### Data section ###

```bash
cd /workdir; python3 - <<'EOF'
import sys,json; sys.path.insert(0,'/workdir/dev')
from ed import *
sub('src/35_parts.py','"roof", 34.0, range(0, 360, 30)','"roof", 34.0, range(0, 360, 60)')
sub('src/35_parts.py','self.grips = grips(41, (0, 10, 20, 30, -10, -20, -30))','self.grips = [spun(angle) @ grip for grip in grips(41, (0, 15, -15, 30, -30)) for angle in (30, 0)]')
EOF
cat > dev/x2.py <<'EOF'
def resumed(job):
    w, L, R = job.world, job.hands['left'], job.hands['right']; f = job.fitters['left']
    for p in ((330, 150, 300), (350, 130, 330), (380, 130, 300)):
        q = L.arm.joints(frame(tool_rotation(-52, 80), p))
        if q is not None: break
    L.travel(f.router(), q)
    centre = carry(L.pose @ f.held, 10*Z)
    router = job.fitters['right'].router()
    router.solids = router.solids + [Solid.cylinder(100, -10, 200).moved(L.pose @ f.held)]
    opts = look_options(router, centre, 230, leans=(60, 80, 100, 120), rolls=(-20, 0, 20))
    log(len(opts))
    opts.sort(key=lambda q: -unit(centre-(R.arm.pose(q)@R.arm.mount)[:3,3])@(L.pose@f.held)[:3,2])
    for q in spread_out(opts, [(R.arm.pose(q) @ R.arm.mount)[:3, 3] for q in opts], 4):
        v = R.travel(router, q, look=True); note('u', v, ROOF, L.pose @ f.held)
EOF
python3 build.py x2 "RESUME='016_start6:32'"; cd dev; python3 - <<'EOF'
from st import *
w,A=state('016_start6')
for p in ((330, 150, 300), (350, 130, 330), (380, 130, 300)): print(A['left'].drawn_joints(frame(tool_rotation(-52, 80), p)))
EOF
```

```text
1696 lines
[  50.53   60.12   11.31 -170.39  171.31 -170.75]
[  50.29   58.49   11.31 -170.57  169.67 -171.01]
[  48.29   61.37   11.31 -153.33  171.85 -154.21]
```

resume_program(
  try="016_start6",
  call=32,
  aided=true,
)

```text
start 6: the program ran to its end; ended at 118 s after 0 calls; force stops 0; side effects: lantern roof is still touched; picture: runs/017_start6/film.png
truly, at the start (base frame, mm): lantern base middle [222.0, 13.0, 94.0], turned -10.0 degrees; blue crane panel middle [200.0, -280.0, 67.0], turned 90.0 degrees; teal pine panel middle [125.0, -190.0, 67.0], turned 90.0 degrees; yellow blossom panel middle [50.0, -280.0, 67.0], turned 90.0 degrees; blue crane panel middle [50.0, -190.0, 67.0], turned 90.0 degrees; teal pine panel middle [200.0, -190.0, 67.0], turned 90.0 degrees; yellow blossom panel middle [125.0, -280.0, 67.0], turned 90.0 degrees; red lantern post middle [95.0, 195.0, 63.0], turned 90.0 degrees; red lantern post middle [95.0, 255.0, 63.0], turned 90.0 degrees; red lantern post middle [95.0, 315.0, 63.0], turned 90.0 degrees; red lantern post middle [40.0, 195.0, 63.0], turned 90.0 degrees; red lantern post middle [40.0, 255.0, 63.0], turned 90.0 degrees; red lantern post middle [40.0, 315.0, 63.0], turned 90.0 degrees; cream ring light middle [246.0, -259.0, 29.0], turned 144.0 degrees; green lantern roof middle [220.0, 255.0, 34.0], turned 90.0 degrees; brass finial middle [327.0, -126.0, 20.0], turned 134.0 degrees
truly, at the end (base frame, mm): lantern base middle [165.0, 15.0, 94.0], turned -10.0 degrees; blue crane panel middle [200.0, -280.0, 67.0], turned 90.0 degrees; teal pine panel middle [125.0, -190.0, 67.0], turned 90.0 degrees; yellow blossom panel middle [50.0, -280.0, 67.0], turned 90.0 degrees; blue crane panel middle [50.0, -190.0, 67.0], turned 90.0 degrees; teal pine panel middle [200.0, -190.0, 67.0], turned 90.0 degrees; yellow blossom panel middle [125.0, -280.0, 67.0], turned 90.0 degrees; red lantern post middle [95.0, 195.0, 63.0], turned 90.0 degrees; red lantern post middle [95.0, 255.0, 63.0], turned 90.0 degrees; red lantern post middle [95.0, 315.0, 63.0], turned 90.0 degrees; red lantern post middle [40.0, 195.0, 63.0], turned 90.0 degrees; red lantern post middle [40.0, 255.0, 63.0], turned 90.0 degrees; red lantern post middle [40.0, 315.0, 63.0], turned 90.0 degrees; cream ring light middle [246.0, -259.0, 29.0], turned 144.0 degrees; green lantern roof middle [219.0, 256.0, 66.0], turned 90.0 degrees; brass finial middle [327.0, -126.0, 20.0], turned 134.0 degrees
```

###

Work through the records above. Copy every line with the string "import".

import sys,json; sys.path.insert(0,'/workdir/dev')
from ed import *
from st import *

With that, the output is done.